- Born: November 25, 1893 Knoxville, Tennessee, U.S.
- Died: May 22, 1970 (aged 76) Tucson, Arizona, U.S.
- Education: University of Tennessee Columbia University
- Occupations: Writer; critic; naturalist;
- Known for: Pantheistic philosophy; ecology; conservation;

= Joseph Wood Krutch =

American author, critic, and naturalist (1893–1970)

Joseph Wood Krutch (/kruːtʃ/; November 25, 1893 – May 22, 1970) was an American author, critic, and naturalist who wrote nature books on the American Southwest. He is known for developing a pantheistic philosophy.

==Biography==
Born in Knoxville, Tennessee, he was educated at the University of Tennessee and received a Ph.D. in English literature from Columbia University. After serving in the army in 1918, he traveled in Europe for a year with his friend, Mark Van Doren. Following World War I, he taught English composition at Brooklyn Polytechnic.

In 1924, Krutch became the theater critic for The Nation, a position he held until 1952.

As an author, Krutch first achieved prominence when he published The Modern Temper in 1929. There he challenged then-fashionable notions of scientific progress and optimism, arguing that science leads logically to a bleak view of the human condition. In the 1940s he wrote widely read biographies of Samuel Johnson and Henry David Thoreau and—largely inspired by Thoreau—published his first nature book, The Twelve Seasons (1949).

From 1937 to 1952, he served as a professor of English at Columbia University, where he was a popular lecturer.
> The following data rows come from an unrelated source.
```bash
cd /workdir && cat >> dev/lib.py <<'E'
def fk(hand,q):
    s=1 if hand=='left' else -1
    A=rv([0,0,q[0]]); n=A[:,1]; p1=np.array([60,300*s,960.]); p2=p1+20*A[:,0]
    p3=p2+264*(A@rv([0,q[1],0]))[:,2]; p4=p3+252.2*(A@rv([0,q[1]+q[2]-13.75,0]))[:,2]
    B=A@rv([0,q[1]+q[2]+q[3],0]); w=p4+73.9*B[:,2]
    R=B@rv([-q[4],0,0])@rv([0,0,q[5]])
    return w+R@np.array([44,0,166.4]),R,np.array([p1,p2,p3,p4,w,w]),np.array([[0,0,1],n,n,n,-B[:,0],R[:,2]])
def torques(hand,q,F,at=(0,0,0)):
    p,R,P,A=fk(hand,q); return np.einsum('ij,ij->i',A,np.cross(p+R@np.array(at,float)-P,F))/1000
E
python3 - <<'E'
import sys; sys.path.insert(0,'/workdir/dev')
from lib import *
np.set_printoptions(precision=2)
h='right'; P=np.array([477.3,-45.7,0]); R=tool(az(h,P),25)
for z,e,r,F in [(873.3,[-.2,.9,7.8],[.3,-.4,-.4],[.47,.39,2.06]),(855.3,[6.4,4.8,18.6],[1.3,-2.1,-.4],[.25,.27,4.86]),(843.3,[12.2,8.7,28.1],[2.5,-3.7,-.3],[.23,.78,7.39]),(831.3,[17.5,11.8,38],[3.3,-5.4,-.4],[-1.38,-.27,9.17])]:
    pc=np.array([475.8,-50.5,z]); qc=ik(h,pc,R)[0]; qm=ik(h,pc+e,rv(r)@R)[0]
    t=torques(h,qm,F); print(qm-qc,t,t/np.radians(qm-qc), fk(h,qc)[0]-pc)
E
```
In 1955, Krutch won the National Book Award for The Measure of Man (1954). In that work, he partially retreated from the gloomy pessimism of his early years and argued that there are aspects of human beings, such as reason, consciousness, free will, and moral judgment, that cannot be explained by mechanistic, deterministic science.

After moving to Tucson, Arizona in 1952, partly for reasons of health, Krutch wrote several books about natural issues of ecology, the southwestern desert environment, and the natural history of the Grand Canyon, winning renown as a naturalist, nature writer, and an early conservationist. Like Aldo Leopold, who greatly influenced him, Krutch believed that human beings must move beyond purely human centered conceptions of "conservation" and learn to value nature for its own sake.

In The Great Chain of Life that he published in 1956, was a chapter entitled "The Vandal and the Sportsman". In that chapter he wrote, "When a man wantonly destroys one of the works of Man we call him Vandal. When he wantonly destroys one of the works of God we call him Sportsman."

Krutch defended the use of clichés in writing.

Krutch developed a pantheistic philosophy. Historian Donald Worster commented that Krutch "became a kind of pantheist or ethical mystic, caught up in the joy of belonging to something greater than one's self."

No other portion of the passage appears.